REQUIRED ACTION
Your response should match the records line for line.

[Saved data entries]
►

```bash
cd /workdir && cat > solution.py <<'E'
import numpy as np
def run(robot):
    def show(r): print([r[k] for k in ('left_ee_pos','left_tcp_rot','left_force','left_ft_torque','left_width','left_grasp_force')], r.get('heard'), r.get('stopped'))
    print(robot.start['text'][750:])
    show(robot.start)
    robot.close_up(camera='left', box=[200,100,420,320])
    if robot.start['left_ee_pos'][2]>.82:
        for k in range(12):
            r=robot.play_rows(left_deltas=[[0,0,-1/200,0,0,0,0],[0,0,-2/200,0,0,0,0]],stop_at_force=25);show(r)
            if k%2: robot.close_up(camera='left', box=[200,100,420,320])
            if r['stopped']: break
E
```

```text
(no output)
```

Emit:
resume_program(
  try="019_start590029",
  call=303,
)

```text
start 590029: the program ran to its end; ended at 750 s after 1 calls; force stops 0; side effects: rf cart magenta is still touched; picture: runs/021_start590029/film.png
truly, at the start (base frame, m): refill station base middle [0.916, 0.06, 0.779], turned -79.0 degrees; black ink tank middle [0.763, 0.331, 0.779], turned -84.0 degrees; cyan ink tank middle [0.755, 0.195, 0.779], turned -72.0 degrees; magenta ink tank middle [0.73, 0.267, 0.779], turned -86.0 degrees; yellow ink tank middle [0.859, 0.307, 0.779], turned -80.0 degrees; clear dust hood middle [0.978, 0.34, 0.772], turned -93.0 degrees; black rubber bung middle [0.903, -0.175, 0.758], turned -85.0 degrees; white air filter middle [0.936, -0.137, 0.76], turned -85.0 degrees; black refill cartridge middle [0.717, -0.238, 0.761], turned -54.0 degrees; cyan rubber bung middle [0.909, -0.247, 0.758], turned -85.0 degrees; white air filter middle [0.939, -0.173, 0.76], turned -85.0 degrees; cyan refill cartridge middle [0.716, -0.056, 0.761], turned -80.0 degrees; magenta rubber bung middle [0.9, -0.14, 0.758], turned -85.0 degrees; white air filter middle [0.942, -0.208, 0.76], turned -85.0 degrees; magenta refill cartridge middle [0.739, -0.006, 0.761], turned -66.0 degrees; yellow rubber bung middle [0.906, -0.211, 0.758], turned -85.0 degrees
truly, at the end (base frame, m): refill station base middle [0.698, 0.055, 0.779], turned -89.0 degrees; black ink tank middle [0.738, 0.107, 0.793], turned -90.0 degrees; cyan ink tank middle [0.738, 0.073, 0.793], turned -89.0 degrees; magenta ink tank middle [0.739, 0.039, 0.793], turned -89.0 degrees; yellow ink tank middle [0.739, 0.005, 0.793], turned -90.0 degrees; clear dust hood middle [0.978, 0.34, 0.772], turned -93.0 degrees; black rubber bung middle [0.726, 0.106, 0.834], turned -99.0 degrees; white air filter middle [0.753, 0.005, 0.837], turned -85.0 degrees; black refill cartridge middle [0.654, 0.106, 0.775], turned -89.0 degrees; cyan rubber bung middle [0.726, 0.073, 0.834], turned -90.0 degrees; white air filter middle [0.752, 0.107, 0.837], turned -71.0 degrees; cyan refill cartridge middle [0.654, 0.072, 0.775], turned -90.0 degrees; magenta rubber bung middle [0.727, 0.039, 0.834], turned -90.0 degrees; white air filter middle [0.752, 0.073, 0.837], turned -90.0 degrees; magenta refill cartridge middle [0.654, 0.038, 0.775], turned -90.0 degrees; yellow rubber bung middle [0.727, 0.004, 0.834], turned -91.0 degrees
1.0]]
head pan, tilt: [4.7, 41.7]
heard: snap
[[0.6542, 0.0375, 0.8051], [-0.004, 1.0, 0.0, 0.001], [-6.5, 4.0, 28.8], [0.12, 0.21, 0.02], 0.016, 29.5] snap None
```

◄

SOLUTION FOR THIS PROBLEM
```bash
cd /workdir && cat > solution.py <<'E'
import numpy as np
def run(robot):
    def show(r): print([r[k] for k in ('left_ee_pos','left_tcp_rot','left_force','left_ft_torque','left_width','left_grasp_force')], r.get('heard'), r.get('stopped'))
    print(robot.start['text'][750:])
    show(robot.start)
    robot.close_up(camera='left', box=[200,100,420,320])
    if robot.start['left_ee_pos'][2]>.82:
        for k in range(12):
            r=robot.play_rows(left_deltas=[[0,0,-1/200,0,0,0,0],[0,0,-2/200,0,0,0,0]],stop_at_force=25);show(r)
            if k%2: robot.close_up(camera='left', box=[200,100,420,320])
            if r['stopped']: break
E
```

```text
(no output)
```

Emit:
resume_program(
  try="019_start590029",
  call=303,
)

```text
start 590029: the program ran to its end; ended at 750 s after 1 calls; force stops 0; side effects: rf cart magenta is still touched; picture: runs/021_start590029/film.png
truly, at the start (base frame, m): refill station base middle [0.916, 0.06, 0.779], turned -79.0 degrees; black ink tank middle [0.763, 0.331, 0.779], turned -84.0 degrees; cyan ink tank middle [0.755, 0.195, 0.779], turned -72.0 degrees; magenta ink tank middle [0.73, 0.267, 0.779], turned -86.0 degrees; yellow ink tank middle [0.859, 0.307, 0.779], turned -80.0 degrees; clear dust hood middle [0.978, 0.34, 0.772], turned -93.0 degrees; black rubber bung middle [0.903, -0.175, 0.758], turned -85.0 degrees; white air filter middle [0.936, -0.137, 0.76], turned -85.0 degrees; black refill cartridge middle [0.717, -0.238, 0.761], turned -54.0 degrees; cyan rubber bung middle [0.909, -0.247, 0.758], turned -85.0 degrees; white air filter middle [0.939, -0.173, 0.76], turned -85.0 degrees; cyan refill cartridge middle [0.716, -0.056, 0.761], turned -80.0 degrees; magenta rubber bung middle [0.9, -0.14, 0.758], turned -85.0 degrees; white air filter middle [0.942, -0.208, 0.76], turned -85.0 degrees; magenta refill cartridge middle [0.739, -0.006, 0.761], turned -66.0 degrees; yellow rubber bung middle [0.906, -0.211, 0.758], turned -85.0 degrees
truly, at the end (base frame, m): refill station base middle [0.698, 0.055, 0.779], turned -89.0 degrees; black ink tank middle [0.738, 0.107, 0.793], turned -90.0 degrees; cyan ink tank middle [0.738, 0.073, 0.793], turned -89.0 degrees; magenta ink tank middle [0.739, 0.039, 0.793], turned -89.0 degrees; yellow ink tank middle [0.739, 0.005, 0.793], turned -90.0 degrees; clear dust hood middle [0.978, 0.34, 0.772], turned -93.0 degrees; black rubber bung middle [0.726, 0.106, 0.834], turned -99.0 degrees; white air filter middle [0.753, 0.005, 0.837], turned -85.0 degrees; black refill cartridge middle [0.654, 0.106, 0.775], turned -89.0 degrees; cyan rubber bung middle [0.726, 0.073, 0.834], turned -90.0 degrees; white air filter middle [0.752, 0.107, 0.837], turned -71.0 degrees; cyan refill cartridge middle [0.654, 0.072, 0.775], turned -90.0 degrees; magenta rubber bung middle [0.727, 0.039, 0.834], turned -90.0 degrees; white air filter middle [0.752, 0.073, 0.837], turned -90.0 degrees; magenta refill cartridge middle [0.654, 0.038, 0.775], turned -90.0 degrees; yellow rubber bung middle [0.727, 0.004, 0.834], turned -91.0 degrees
1.0]]
head pan, tilt: [4.7, 41.7]
heard: snap
[[0.6542, 0.0375, 0.8051], [-0.004, 1.0, 0.0, 0.001], [-6.5, 4.0, 28.8], [0.12, 0.21, 0.02], 0.016, 29.5] snap None
```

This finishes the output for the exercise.